Монашек допил свою чашку, стряхнул туда остатки сухарей, поднялся и стал креститься на солнце, которое поднялось над прибрежными вербами. Потом отвесил низкий поклон.
— Покорно благодарю.
Снова присел и сказал:
— Всякому надо нести крест свой. Его святая воля.
А ближняя баба вздохнула и сказала:
— Всякому свое, — и, все сидя на грязной палубе, стала, похлопывая рукой, закачивать проснувшегося ребенка.
Палубные пассажиры знали всю подноготную друг о друге, как будто вместе провели на этой палубе, заваленной тюками, бочками, ящиками, долгие годы.
Знали, что монашек — сын разорившегося фабриканта, что лавочница дает деньги под большие проценты и нажила капитал, знали, кто куда едет — одни на богомолье, другие за товаром, третьи — работу искать; две бабы с ребятишками ехали на Кубань к мужьям, которые служили на железной дороге. Знали все и про господ, которые спали по каютам.
Из-за тюков выбрался мужичок небольшого роста с заросшим лицом, красным, в обветренных морщинах; под взъерошенными бровями ласково глядели синие глаза.
— Честной компании! — проговорил он, кланяясь на все четыре стороны, и обобрал корявыми пальцами в свалявшейся бороде забившуюся мочалу, клочки шерсти, бумажки, сено, всякий сор, который ветер намел между тюками, где мужичок ночевал.
— Не видать мытарей?
— Нет, никого нет... Слободно, иди... До остановки не будут тревожить... — заговорили кругом приветливо.
— Ну и хорошо, — проговорил мужичок, нажимая на «о», оглядывая всех ласковыми глазами, — солнушко-то у вас тепло греет, не то, что у нас, на Вологде.
А солнце еще поднялось и ослепительно дробилось в речной глади — смотреть больно.

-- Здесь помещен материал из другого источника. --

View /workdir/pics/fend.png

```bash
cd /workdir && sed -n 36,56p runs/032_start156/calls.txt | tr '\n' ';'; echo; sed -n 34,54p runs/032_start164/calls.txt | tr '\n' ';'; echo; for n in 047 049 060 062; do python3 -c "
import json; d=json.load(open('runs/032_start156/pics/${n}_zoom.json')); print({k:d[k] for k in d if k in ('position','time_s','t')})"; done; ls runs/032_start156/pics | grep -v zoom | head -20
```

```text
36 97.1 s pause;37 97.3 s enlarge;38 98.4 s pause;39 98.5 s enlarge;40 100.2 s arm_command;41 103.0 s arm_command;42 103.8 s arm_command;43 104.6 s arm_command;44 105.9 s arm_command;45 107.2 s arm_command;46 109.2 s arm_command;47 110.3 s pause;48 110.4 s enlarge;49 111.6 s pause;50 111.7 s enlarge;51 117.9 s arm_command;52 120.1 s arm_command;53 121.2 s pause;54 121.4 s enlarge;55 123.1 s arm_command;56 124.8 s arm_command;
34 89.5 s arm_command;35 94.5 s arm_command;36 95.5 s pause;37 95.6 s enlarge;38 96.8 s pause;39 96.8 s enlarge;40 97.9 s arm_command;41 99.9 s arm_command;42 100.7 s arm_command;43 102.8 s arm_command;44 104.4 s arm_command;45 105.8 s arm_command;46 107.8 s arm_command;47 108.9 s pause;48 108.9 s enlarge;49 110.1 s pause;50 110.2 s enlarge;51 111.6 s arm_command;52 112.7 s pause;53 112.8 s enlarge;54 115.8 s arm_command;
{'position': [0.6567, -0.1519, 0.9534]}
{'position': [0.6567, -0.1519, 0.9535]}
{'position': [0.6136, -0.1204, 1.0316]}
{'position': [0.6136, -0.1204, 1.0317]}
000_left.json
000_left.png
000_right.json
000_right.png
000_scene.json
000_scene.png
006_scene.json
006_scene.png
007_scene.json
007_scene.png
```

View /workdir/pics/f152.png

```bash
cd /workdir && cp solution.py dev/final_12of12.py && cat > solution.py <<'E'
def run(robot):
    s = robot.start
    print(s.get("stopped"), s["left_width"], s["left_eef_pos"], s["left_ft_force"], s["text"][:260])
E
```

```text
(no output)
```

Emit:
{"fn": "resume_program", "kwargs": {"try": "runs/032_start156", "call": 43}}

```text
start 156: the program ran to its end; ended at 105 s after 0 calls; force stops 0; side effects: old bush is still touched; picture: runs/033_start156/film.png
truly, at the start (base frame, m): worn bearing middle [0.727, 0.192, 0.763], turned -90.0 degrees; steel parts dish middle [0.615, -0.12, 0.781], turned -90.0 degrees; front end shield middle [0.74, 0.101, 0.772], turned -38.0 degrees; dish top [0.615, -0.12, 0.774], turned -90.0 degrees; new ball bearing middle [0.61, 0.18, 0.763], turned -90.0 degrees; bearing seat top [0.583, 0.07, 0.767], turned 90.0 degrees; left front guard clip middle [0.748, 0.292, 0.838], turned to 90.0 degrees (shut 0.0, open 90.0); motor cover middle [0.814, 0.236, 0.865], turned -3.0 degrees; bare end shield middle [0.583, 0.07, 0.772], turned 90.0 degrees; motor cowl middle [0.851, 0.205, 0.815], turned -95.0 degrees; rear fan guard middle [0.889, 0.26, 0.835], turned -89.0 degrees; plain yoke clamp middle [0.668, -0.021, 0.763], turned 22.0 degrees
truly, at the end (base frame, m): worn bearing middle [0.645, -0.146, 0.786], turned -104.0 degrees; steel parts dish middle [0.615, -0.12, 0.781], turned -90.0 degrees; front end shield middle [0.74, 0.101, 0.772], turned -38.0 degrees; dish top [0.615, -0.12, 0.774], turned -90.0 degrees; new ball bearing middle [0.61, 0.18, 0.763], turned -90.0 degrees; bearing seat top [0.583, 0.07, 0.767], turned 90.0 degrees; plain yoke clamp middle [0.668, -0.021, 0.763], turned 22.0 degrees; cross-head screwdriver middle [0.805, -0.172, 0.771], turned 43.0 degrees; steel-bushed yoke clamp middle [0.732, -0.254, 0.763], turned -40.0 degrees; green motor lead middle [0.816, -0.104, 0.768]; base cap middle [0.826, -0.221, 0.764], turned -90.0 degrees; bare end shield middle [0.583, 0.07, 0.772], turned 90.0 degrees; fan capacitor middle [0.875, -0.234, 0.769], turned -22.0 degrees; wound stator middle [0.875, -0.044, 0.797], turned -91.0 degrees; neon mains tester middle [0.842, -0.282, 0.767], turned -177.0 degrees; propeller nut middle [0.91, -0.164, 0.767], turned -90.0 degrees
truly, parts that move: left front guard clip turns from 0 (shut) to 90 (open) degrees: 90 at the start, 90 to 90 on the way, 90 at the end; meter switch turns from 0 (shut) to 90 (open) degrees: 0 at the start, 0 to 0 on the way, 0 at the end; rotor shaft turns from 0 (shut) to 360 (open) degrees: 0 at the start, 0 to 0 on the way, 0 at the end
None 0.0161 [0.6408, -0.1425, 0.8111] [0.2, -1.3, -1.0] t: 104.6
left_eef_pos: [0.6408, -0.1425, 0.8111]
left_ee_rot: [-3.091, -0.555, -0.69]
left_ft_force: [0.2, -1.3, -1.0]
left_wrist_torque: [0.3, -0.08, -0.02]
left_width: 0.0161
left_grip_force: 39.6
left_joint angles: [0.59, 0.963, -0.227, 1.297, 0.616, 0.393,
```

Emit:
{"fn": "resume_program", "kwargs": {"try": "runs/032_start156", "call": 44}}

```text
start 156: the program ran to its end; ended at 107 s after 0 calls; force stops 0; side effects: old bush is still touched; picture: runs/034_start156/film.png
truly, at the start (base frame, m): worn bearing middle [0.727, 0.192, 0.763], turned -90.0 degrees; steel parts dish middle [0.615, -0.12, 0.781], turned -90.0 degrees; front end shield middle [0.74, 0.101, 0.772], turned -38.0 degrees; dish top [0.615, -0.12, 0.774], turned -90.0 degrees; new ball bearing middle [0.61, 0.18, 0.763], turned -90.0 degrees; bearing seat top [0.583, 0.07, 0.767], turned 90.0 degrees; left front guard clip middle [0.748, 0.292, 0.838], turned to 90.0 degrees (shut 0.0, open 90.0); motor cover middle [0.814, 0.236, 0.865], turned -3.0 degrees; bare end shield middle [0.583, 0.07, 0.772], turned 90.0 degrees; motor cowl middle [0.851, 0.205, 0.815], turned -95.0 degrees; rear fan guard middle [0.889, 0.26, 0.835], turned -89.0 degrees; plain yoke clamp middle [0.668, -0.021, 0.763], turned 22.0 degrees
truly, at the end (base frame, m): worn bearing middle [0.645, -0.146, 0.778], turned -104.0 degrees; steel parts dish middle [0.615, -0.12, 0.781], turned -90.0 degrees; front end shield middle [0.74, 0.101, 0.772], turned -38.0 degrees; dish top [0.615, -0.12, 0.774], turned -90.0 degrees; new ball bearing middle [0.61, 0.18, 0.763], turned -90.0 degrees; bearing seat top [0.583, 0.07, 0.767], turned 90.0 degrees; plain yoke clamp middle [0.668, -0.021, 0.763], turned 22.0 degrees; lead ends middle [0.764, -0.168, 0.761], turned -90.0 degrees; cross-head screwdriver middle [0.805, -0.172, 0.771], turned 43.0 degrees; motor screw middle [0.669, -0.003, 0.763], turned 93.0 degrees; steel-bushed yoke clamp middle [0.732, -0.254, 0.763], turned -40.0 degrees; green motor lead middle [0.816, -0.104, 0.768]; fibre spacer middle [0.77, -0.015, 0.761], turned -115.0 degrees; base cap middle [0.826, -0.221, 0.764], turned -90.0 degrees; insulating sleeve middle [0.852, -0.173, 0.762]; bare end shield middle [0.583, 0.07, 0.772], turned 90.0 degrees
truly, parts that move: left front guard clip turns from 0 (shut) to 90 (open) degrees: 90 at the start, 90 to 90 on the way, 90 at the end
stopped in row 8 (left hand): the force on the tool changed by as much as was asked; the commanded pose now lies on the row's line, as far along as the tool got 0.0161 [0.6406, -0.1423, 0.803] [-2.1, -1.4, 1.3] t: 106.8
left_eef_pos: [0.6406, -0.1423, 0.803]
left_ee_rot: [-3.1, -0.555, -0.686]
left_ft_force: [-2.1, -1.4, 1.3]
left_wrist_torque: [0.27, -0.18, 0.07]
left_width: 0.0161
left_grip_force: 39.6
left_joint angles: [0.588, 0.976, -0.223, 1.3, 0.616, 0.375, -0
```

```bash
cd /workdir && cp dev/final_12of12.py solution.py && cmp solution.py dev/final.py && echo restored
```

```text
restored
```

В непрерывающемся шуме колес бежал с одной стороны красный обрывистый берег со старыми наклонившимися вербами, которые тоже бежали назад и за которыми неоглядно уходила степь; с другой — широко раскинулись седые, веками намытые отмели, и над ними кричали чайки, бегали у воды, посвистывая, кулички да чернели шалаши рыбаков.
Видно было, как за отмелями подымались прибрежные горы, размытые, морщинистые, местами голые и неприютные, местами зеленели виноградниками. Старые горы придвигались к самой реке, белея глубокими меловыми промоинами, либо, открывая широкие сухие луга, далеко уходили, смутно подергиваясь фиолетовой дымкой.
— Места у вас богатые, воля! Земли необозримо, — сказал мужичок, жадно глядя в бесконечно уходившую за вербами степь, — земли сколько хочешь, и прочего всего.
— Лесу нет, — сказал старик в казачьей фуражке, — прута негде срезать. А ты откеда сам будешь?
Мужичок с взъерошенными бровями обрадовался новому человеку, — старик ночью сел на пароход, — опустился на корточки и, ласково глядя, стал рассказывать то, что уже много раз рассказывал:
— Сынка ищу, братик. Как сказано: «Не пецытеся о хлебушке, предоставится». Так и я. Выехал из своих мест, было у меня аккурат полтинник серебром, да два двугривенных, да два пятака.
— С такими деньгами не пецытеся, — вставил кто-то.
Хотя мужичок раз двадцать уже рассказывал свою историю и все слышали, но около него опять сбивается публика, опять слушают, как новое, вставляют замечания»
— Во, во, и я говорю. Ну, хорошо. В поезд, стало быть, сел, кондуктор: «Ваш билет». — «Ка-акой билет? сказано бо: «не пецытеся». — «A-а, не пецытеся!.. К жандару!..» Ну, к жандару и к жандару не полиняю, не об шести он ногах. Жандар зараз — протокол, да что с меня возьмешь! Одна плохая душонка, боле ничего. Дадут по шее, я и пошел вдоль полотна. Пройдешь до другой станции, подождешь поезда, опять в вагон, проедешь сколько-то, опять «ваш билет», опять высаживают.